London commuters battle to defy Underground train strike
Millions of London commuters were deciding whether to travel to work by boat, bike or on foot Wednesday as staff on the Underground train network staged their latest 24-hour strike.
Following earlier action in September and October, workers began walking out late Tuesday during the rush hour in protest at plans to axe 800 jobs.
But the most severe disruption is expected during Wednesday's early rush hour as commuters battle to make it to work.
Transport for London will lay on 100 extra buses and more boats to allow 10,000 extra river journeys.
Mayor of London Boris Johnson said people in the capital "will not be deterred from their daily business by these pointless strikes."
Services are not set to return to normal until early Thursday.

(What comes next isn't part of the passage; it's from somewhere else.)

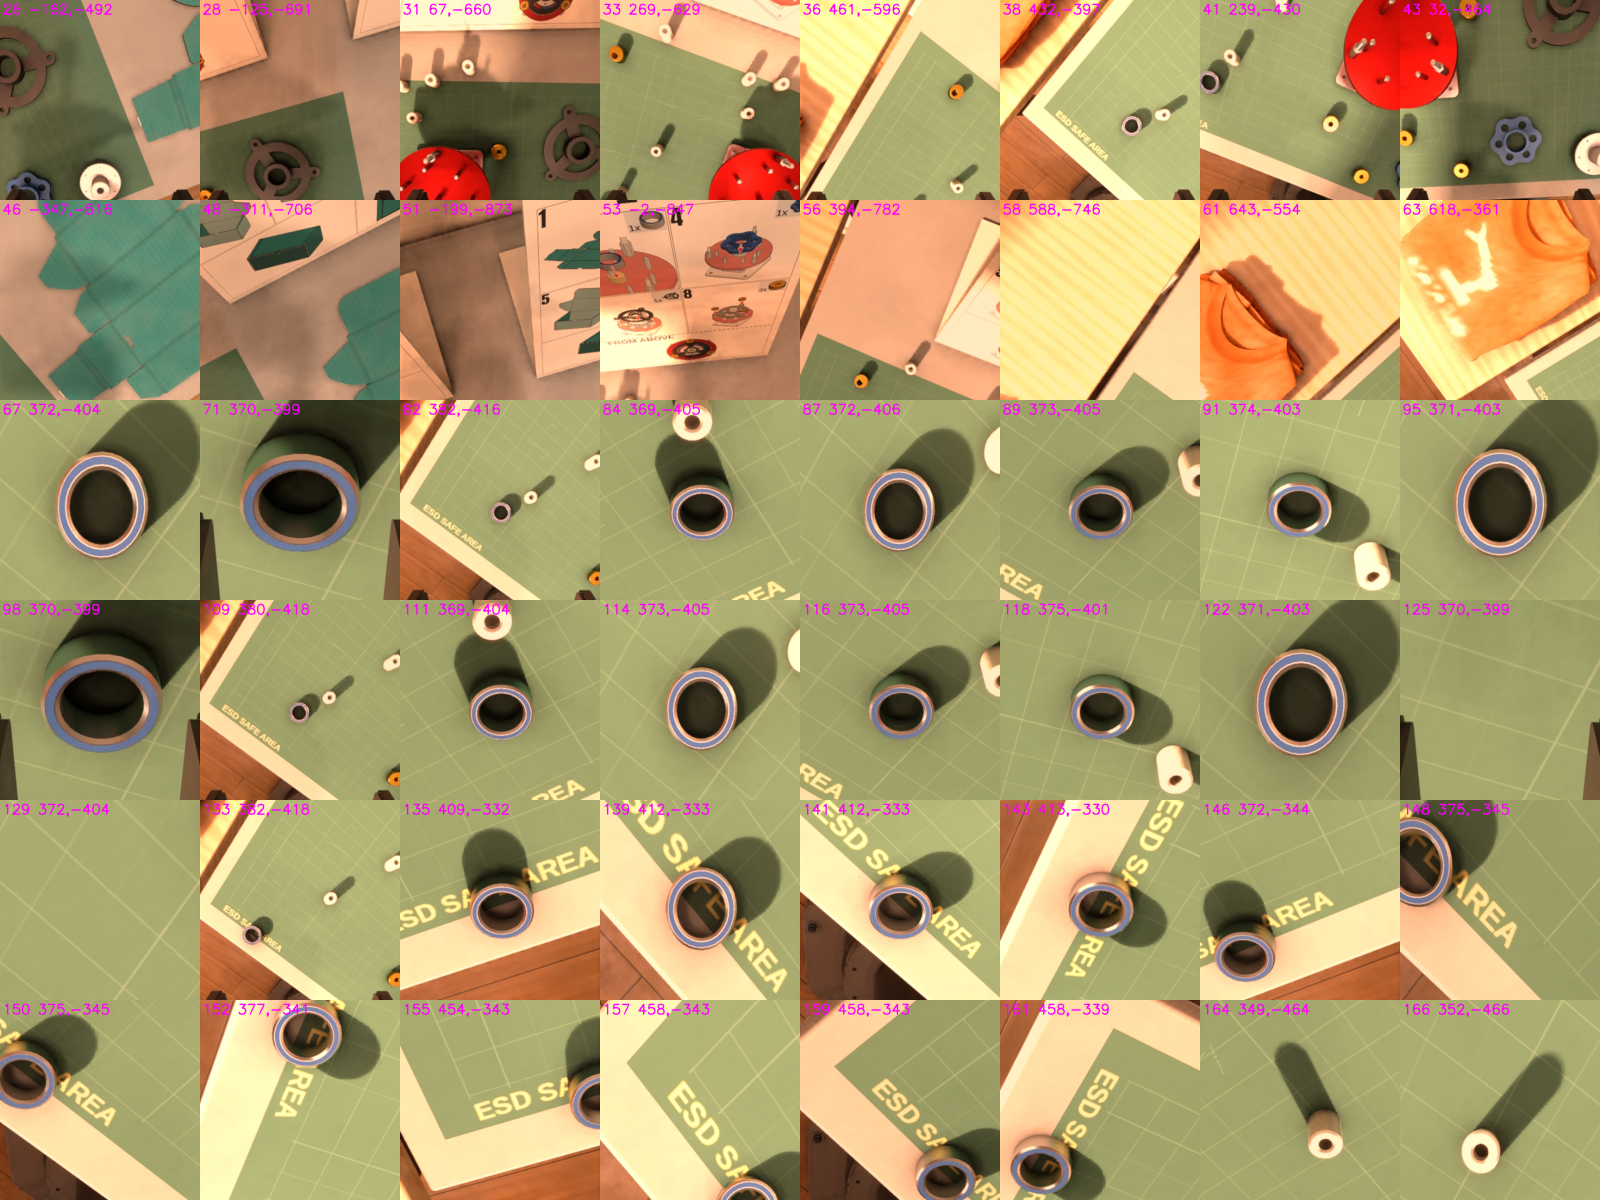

About 3.5 million Underground journeys are made on a normal weekday.
Union leaders -- who plan another stoppage at the end of November -- say the job cuts will affect safety and accused Johnson of dropping a pledge to keep Underground stations properly staffed.
Bob Crow, the leader of the Rail Maritime and Transport (RMT) union, said Underground workers had last week been commended at an inquest into the July 2005 bombings on the London transport system "yet among them are the very grades that the mayor is now intent on cutting."
Unions claim that although the majority of the jobs to be cut are in ticket offices, the staff contribute to the general security of Underground stations.
The planned job cuts come amid an austerity drive in Britain, where the coalition government last month announced average spending cuts of 19 percent across departments.
BBC journalists and London firefighters are both set to stage strikes Friday and Saturday, while the firefighters also held an eight-hour walk-out on Monday.